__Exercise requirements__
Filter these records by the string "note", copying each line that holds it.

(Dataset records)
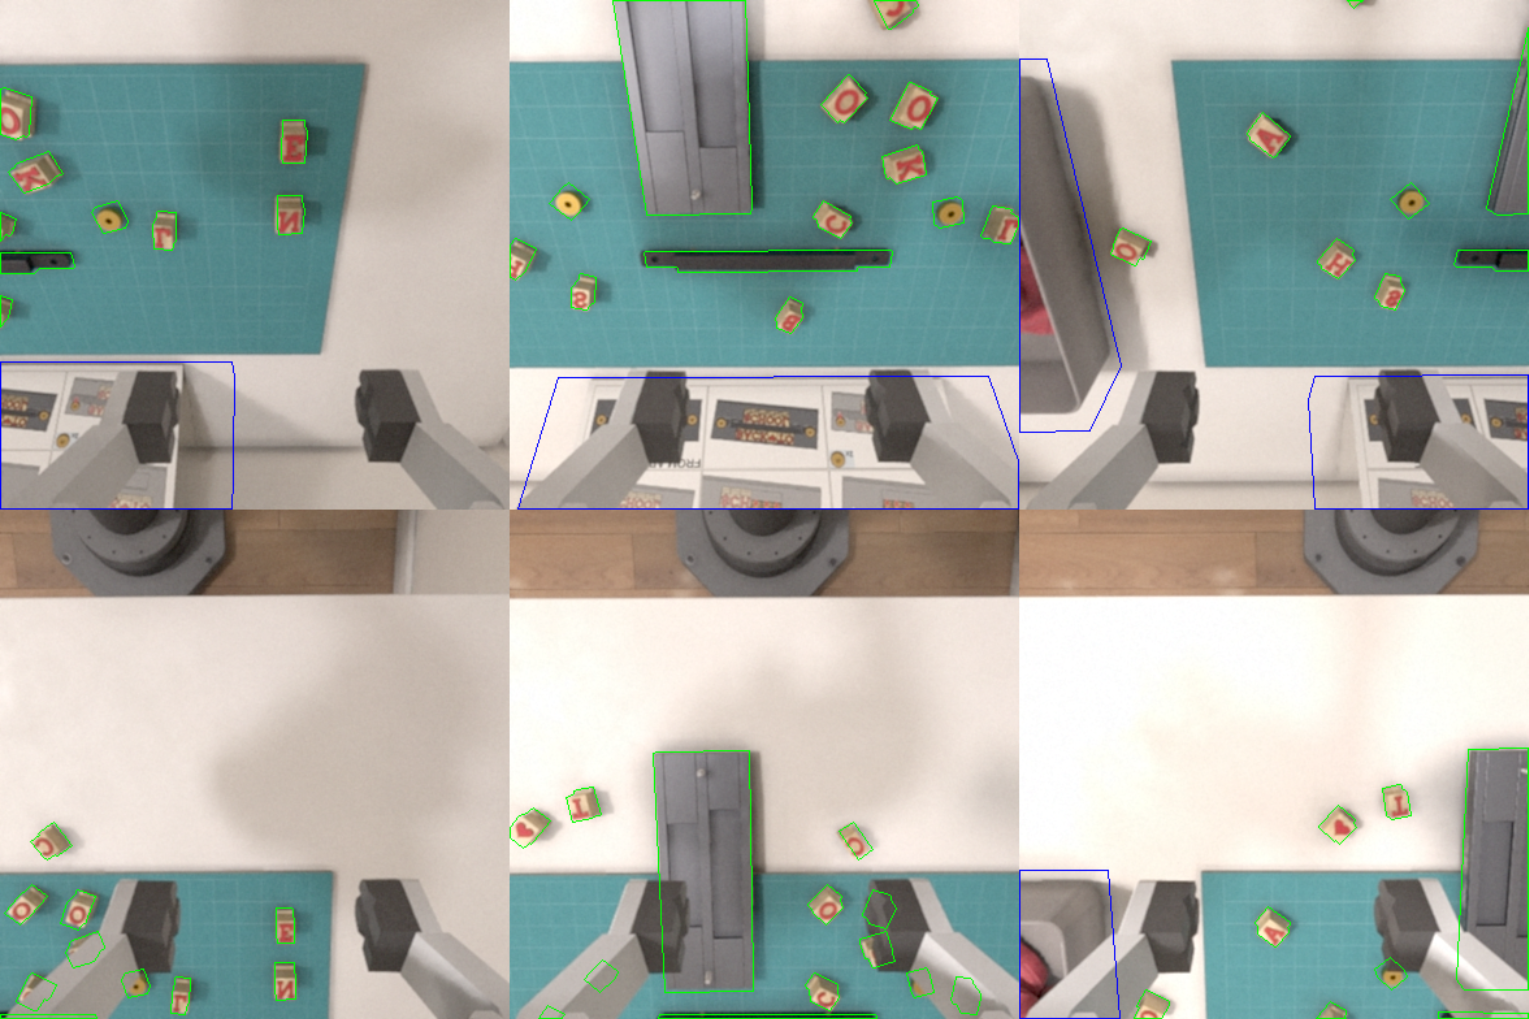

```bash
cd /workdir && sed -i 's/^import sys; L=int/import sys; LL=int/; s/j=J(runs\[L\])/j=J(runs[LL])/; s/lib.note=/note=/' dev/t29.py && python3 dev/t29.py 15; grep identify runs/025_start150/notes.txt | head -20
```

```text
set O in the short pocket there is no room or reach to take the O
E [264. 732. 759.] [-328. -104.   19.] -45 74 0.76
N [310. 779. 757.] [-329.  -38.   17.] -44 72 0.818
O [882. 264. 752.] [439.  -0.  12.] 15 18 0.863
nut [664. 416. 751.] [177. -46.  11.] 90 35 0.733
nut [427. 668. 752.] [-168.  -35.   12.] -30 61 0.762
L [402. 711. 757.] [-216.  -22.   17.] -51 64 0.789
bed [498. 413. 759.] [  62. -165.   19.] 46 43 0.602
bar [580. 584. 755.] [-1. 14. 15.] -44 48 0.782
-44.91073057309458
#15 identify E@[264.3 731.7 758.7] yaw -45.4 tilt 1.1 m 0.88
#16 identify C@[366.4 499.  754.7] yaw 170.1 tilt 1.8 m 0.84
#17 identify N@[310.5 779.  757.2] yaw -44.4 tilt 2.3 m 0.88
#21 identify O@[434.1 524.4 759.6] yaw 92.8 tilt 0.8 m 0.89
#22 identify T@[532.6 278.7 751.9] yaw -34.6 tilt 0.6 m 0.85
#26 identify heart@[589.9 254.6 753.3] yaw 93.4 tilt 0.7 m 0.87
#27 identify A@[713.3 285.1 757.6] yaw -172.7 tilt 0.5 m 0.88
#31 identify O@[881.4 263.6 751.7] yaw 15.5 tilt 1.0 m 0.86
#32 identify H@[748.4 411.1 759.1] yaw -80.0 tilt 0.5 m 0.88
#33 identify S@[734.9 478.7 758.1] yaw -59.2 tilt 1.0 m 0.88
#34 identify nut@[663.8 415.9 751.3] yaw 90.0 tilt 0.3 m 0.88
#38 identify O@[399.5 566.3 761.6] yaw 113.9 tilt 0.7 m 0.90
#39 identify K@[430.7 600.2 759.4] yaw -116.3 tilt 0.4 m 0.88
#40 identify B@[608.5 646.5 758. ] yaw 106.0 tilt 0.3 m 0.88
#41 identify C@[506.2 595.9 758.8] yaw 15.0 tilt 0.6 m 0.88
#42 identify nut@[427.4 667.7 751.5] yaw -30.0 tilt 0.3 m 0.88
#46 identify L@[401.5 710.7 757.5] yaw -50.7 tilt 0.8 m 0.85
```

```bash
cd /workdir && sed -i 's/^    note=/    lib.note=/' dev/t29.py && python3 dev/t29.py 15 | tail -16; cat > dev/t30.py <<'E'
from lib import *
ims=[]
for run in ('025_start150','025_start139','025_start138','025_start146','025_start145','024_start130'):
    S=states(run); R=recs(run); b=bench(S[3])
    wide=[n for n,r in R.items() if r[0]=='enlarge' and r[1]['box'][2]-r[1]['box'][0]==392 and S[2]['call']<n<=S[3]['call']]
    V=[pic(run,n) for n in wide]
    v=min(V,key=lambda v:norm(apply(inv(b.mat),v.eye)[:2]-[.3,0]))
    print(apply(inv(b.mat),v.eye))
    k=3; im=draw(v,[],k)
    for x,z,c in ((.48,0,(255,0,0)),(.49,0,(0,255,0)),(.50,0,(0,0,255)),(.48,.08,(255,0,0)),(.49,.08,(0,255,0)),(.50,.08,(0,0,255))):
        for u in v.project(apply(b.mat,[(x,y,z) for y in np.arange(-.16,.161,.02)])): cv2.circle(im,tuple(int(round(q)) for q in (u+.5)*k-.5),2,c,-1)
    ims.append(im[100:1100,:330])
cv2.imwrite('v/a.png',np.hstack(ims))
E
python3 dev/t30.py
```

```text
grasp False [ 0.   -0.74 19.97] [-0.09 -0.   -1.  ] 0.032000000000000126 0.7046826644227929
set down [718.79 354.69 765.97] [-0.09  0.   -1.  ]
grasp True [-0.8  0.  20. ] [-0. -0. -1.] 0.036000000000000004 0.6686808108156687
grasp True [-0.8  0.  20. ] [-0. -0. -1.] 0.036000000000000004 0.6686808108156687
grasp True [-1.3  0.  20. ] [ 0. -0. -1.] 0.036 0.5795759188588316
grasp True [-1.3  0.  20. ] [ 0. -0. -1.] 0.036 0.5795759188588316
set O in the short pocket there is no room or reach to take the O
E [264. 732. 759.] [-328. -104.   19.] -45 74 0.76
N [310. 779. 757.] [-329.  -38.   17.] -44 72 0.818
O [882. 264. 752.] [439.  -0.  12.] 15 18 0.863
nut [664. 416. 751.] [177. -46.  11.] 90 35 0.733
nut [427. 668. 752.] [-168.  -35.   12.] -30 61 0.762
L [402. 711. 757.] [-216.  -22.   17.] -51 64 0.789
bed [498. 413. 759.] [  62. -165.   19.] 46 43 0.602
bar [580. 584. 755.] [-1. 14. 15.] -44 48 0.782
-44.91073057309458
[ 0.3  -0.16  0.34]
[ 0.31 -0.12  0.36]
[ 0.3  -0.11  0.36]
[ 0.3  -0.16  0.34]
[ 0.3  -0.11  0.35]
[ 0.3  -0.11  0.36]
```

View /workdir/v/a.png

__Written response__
cd /workdir && sed -i 's/^import sys; L=int/import sys; LL=int/; s/j=J(runs\[L\])/j=J(runs[LL])/; s/lib.note=/note=/' dev/t29.py && python3 dev/t29.py 15; grep identify runs/025_start150/notes.txt | head -20
cd /workdir && sed -i 's/^    note=/    lib.note=/' dev/t29.py && python3 dev/t29.py 15 | tail -16; cat > dev/t30.py <<'E'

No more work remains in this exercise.